Lo que está en juego el próximo seis (6) de octubre no es solo la elección de los candidatos que competirán en los distintos niveles en las elecciones venideras en el año 2020. Es mucho más que eso: se trata, en gran medida, de qué tipo de liderazgo podría asumir las riendas del Gobierno en menos de un año. Se trata de decidir sobre dos visiones sobre el quehacer político: una, que cree en el uso indiscriminado de la fuerza estatal para fines inconfesables; que desprecia los valores democráticos que como sociedad hemos alcanzado; que desdeña de la institucionalidad y el Estado de Derecho. Una visión que no conoce de límites y que cree que el ejercicio de la política pende únicamente del dinero y de las arbitrariedades de un poder desarraigado del sentir social.
La otra visión, en cambio, se defiende a través de sus propios hechos. En sus manos las libertades no sufrieron el acoso y el cerco al que hoy son sometidas. Y fue esa la visión que consolidó —por un buen tiempo— esos mismos valores que en la actualidad resisten heroicamente los embates de un liderazgo inconsciente —el enquistado en el poder— de su responsabilidad frente a la historia. Porque en su concepción del poder —de esa otra visión que encarna el presidente Leonel Fernández— la salvaguarda de esos valores no estuvo nunca en entredicho; porque el poder no es un instrumento de avasallamiento para que falsas mayorías impongan autoritariamente su visión. La política no puede reducirse a eso. Y el poder mucho menos. Ya decía Macaulay que “la prueba suprema de virtud consiste en poseer un poder ilimitado sin abusar de él.” Y así lo concibe él.

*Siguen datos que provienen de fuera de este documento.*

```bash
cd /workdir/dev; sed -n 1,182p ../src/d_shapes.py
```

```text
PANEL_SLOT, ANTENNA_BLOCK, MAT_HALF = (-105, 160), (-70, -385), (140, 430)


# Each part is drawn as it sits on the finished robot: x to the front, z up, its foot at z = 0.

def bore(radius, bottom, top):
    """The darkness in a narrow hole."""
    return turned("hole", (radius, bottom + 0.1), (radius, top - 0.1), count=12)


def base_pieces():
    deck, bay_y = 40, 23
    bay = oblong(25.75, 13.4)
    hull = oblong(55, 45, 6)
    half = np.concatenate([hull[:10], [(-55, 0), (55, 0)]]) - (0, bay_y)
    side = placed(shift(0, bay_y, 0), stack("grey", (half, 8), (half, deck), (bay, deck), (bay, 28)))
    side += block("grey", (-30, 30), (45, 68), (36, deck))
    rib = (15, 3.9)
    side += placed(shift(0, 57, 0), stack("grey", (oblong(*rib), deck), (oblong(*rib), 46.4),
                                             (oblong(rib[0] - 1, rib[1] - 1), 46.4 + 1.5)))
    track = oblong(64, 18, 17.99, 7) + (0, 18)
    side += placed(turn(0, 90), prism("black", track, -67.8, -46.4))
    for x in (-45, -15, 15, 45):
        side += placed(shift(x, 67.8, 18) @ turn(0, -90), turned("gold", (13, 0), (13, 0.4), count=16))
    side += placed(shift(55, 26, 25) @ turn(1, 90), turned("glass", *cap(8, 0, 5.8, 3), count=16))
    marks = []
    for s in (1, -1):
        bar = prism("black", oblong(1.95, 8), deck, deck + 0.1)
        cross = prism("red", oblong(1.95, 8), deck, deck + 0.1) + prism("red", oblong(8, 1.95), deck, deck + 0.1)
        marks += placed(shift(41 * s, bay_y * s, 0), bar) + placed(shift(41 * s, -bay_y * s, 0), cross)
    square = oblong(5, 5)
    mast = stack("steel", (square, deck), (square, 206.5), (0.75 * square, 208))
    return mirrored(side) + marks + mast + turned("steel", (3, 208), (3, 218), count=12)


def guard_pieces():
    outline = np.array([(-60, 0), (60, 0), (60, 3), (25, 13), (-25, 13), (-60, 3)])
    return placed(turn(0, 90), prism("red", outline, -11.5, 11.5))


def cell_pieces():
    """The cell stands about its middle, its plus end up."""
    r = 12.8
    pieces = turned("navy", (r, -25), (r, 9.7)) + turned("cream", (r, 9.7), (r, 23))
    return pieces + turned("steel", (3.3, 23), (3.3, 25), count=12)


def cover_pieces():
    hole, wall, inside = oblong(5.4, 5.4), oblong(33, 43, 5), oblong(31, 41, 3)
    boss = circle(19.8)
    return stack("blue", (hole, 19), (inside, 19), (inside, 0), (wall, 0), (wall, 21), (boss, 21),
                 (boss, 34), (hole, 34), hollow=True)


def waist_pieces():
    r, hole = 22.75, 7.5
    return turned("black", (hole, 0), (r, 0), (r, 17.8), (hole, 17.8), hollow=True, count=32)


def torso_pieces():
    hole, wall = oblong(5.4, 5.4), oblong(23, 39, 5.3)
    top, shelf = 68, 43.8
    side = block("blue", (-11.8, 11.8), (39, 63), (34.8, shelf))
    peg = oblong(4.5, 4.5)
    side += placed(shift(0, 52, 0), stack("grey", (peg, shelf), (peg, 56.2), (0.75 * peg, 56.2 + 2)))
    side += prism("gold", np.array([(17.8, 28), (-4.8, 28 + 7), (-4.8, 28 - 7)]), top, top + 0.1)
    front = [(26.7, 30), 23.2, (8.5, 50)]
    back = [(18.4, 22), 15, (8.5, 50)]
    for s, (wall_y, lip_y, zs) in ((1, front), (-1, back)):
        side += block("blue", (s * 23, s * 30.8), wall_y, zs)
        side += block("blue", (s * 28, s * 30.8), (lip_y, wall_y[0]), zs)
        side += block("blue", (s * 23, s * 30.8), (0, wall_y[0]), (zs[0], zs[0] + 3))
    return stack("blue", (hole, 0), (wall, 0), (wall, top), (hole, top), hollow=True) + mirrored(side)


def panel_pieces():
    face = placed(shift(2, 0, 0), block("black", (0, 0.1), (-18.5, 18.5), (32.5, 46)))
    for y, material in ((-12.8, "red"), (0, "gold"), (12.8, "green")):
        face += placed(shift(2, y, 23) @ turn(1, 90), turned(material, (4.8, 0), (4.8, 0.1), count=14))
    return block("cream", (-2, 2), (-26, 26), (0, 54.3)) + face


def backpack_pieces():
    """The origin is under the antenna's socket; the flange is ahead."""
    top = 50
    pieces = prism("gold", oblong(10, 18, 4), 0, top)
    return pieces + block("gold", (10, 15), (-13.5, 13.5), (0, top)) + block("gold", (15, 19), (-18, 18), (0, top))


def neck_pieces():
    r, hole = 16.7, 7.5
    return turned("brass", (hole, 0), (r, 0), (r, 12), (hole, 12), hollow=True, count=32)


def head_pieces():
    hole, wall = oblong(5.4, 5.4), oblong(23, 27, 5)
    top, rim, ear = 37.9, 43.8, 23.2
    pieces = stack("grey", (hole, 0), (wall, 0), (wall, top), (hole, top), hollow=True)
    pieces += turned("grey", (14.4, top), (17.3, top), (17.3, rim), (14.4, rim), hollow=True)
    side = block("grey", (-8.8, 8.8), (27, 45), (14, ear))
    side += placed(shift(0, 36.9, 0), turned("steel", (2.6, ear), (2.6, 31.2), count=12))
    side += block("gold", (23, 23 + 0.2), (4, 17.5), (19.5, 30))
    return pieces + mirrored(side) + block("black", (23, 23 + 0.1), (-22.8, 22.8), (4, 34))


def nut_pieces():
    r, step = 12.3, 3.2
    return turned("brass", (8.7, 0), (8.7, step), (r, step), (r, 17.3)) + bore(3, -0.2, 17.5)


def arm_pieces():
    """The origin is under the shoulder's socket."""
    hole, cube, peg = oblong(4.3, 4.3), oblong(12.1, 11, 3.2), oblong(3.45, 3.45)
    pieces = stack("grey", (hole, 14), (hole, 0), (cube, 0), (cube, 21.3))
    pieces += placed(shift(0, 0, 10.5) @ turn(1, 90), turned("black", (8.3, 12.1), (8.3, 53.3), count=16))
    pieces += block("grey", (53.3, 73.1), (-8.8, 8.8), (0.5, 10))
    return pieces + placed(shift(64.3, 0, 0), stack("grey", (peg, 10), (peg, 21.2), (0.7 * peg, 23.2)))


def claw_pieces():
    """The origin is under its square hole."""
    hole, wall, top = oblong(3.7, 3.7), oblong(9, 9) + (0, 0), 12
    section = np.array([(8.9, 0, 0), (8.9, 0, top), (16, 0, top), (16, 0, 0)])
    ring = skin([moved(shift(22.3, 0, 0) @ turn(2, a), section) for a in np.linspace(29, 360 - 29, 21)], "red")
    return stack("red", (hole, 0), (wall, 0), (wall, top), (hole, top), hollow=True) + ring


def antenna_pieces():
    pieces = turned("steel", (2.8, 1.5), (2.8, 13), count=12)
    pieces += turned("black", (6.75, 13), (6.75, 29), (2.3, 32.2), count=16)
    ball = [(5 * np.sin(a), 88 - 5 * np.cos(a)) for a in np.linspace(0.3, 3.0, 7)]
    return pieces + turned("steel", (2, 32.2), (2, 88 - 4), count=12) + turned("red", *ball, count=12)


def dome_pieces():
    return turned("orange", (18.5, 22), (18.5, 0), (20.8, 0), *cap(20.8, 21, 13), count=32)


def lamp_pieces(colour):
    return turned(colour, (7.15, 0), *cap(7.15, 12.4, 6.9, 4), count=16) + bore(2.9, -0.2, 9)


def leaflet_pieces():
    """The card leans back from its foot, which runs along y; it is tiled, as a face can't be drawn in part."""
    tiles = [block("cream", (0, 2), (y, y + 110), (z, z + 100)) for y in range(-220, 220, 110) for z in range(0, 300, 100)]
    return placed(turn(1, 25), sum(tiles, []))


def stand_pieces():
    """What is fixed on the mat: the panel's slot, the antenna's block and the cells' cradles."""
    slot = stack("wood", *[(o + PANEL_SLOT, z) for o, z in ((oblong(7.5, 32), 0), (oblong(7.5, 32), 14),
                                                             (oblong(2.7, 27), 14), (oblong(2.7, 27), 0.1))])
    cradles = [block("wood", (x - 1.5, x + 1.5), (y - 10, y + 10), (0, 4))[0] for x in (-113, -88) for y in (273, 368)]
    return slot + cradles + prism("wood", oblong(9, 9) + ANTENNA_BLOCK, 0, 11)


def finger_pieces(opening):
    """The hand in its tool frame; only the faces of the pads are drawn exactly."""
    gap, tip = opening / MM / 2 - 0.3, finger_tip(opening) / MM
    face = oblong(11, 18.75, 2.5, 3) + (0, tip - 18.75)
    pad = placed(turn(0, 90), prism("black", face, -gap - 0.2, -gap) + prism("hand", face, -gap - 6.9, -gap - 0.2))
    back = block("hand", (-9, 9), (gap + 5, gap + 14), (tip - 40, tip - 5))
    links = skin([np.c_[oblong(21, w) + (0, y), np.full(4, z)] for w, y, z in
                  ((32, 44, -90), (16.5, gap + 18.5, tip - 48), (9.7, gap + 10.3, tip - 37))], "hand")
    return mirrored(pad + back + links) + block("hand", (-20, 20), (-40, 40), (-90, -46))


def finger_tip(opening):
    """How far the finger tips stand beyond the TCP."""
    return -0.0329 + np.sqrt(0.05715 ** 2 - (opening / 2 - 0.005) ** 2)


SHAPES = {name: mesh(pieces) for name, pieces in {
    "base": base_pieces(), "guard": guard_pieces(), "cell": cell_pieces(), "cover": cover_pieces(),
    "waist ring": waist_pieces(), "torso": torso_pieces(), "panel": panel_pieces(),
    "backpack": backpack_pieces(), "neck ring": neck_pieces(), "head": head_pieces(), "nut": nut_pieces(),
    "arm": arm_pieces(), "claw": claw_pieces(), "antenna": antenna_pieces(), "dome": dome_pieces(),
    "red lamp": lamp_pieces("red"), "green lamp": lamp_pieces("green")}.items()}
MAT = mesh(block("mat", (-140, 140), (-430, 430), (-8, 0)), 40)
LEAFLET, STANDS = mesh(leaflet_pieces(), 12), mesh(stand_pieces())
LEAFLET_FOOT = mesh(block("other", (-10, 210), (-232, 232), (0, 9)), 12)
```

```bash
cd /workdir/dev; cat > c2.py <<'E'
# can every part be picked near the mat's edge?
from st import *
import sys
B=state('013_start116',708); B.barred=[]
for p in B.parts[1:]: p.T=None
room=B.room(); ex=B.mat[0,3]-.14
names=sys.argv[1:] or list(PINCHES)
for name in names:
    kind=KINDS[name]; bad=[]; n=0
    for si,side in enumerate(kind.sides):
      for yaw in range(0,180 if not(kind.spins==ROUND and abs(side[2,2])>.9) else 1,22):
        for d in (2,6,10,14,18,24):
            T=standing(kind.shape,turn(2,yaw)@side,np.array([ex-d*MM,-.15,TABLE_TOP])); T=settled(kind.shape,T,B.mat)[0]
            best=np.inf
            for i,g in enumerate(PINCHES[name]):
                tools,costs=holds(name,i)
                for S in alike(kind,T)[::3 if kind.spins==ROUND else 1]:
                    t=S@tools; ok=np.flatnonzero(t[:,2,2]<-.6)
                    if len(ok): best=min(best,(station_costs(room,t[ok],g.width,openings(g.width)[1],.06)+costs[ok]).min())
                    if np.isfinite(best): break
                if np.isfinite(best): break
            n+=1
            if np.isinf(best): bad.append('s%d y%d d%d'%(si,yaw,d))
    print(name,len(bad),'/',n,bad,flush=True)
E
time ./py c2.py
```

Quienes piensan que “el poder no puede ser desafiado” no comprenden el contexto institucional en el que nos encontramos. No entienden que hoy día el significado de la democracia va más allá de la celebración de elecciones cada cuatro años. Que la democracia se nutre del pluralismo ideológico, del respeto de los derechos fundamentales de las personas, del libre y buen funcionamiento de las instituciones. En fin, la democracia no se trata ya de los formalismos propios de las contiendas electorales. Y esto, aunque parezca imposible de creer, está en juego el próximo domingo. Porque los desbordamientos de un poder que se cree absoluto empiezan ya a convertirse en parte de la cotidianidad de una sociedad que se reputa dormida, pero que habrá de despertar el próximo domingo; y lo hará con la suficiente determinación como para desterrar, de una vez por todas, los despropósitos de una pavorosa concepción del poder enraizada en una buena parte del Estado.
Esa concepción del poder, esa visión del quehacer político que no repara en las formas; que presagia la continuidad de lo mismo mediante la imposición de un candidato que difícilmente se deshaga del calificativo de marioneta (a pesar de un desdichado eslogan que apela a la sangre); de un candidato que no alcanza a comprender las características de un Estado que cada día se torna más complejo y, peor aún, que no conoce de los desafíos que en el orden internacional se avistan; esa concepción del poder y de la política, reitero, debe encontrar una respuesta contundente de la sociedad dominicana. Una respuesta decidida por parte de aquellos sectores sociales que, aunque no formen parte de los partidos políticos, albergan la esperanza de que esa visión desaparezca; de que la libertad de expresión sea una realidad; de que la intolerancia estatal sea proscrita; de que la función pública no sea puesta al servicio del poder de turno para fines desviados (con el firme deseo de que quienes sirvan a la Administración pública tengan los méritos necesarios para ello); de que la persecución penal no sea el instrumento de sectarismos febriles.
De ahí que no corresponda únicamente a los miembros del Partido de la Liberación Dominicana (PLD) tan emblemática tarea: también la sociedad en su conjunto —tratándose de primarias abiertas— tiene el deber ineludible de expresar su inconformidad con una Administración que literalmente se encuentra a la deriva del orden constitucional. Lo que está en juego es la perpetuación de ese estado de cosas. Piénselo.